SOCIÉTÉ D'ÉTUDES BENJAMIN FONDANE

Baudelaire et l’expérience du gouffre N° 15

Les défis d’une édition critique

Ion Pop

Le titre de cette intervention ne contient pas par hasard le mot défi : l’édition posthume de Baudelaire et l’expérience du gouffre, en 1947 chez Seghers, était déjà  problématique pour ses éditeurs. Elle le reste encore pour les traducteurs roumains d’aujourd’hui. Geneviève Tissier, l’épouse de Fondane, ainsi que ses amis Boris de Schloezer,  E. M. Cioran, Stéphane Lupasco et Claude Sernet,  avaient devant eux un livre resté en chantier, après la mort tragique de son auteur. Fondane n’avait plus eu le temps de revoir l’ensemble du texte et une lettre adressée à sa femme du camp de Drancy témoigne des soucis qu’il se faisait à propos de son ouvrage : « Le livre –  écrivait-il – est achevé, en principe, mais il fallait encore l’alléger, supprimer peut-être certains chapitres s’ils nuisent à l’ordonnance de l’ensemble et le surchargent. Il faudra voir ce qui, dans les corrections marginales, est nécessaire et ce qui ne l’est pas. Mieux vaut sacrifier que donner une image de tâtonnement, d’inachevé, de brisé ».

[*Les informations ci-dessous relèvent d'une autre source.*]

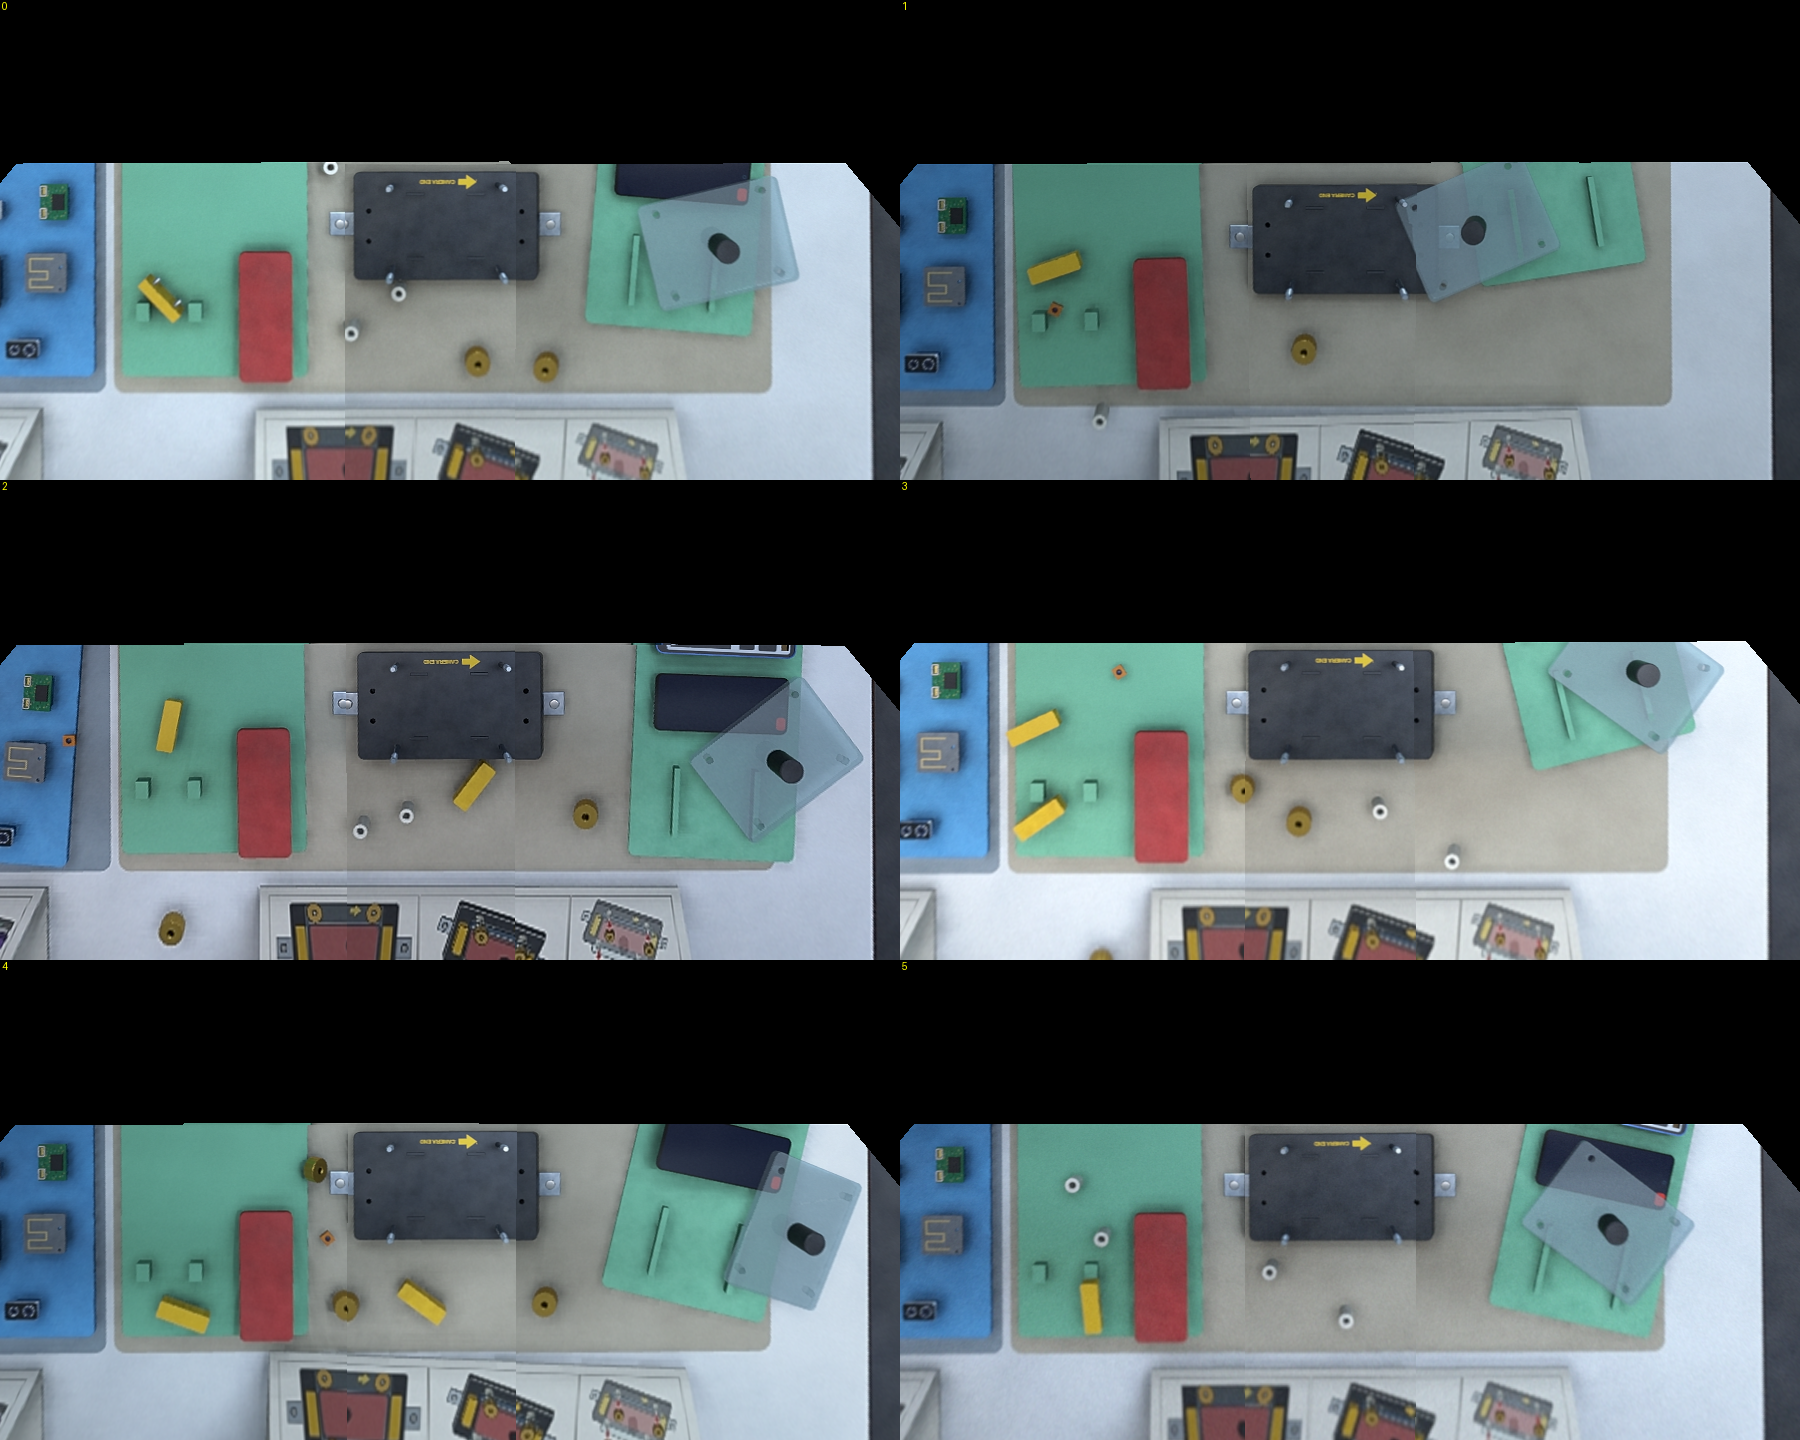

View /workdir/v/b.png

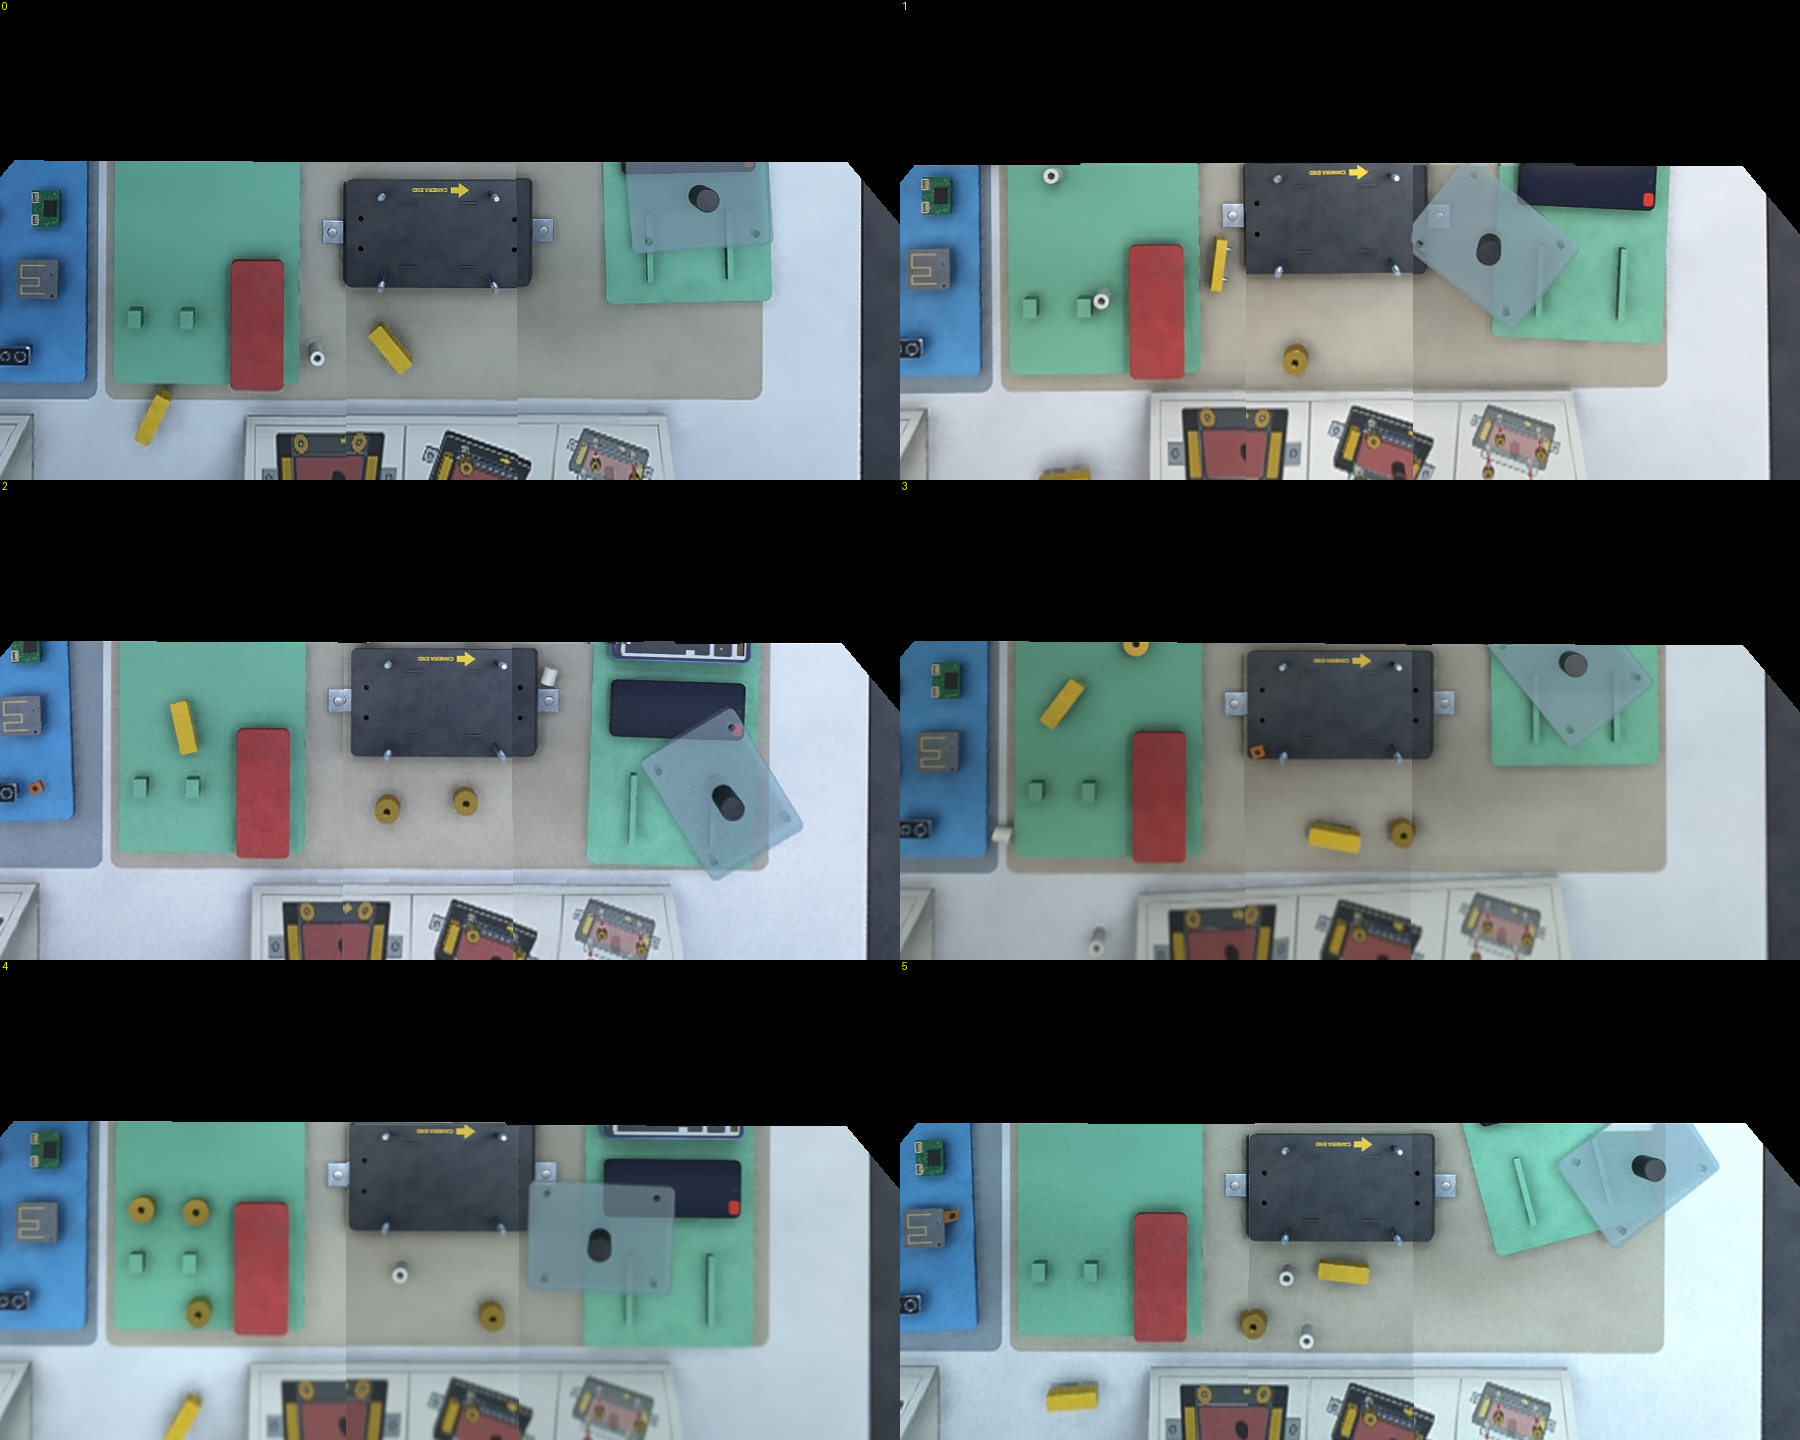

A leur tour, les amis se trouvaient assez désemparés dans cette situation que Geneviève Fondane résumait dans une lettre de 1946 à Claude Sernet, lui rappelant qu’ils « ont décidé de remanier si peu que ce soit le texte, qu’on risquait de le mutiler, et qu’il valait mieux le publier tel quel, en avertissant le lecteur qu’il s’agissait d’une œuvre posthume non revue par l’auteur, etc. ». Le désarroi n’était pas évité pour autant, car elle avoue avoir identifié parmi les manuscrits « quelque six chapitres en double » et se demande « lesquels Mieluchon aurait éliminés ». Elle se pose la question s’il ne faudrait pas écarter, par exemple, le chapitre XIX, qui lui posait de délicats problèmes religieux, tout en ajoutant que Boris de Schloezer avait suggéré de le publier en annexe.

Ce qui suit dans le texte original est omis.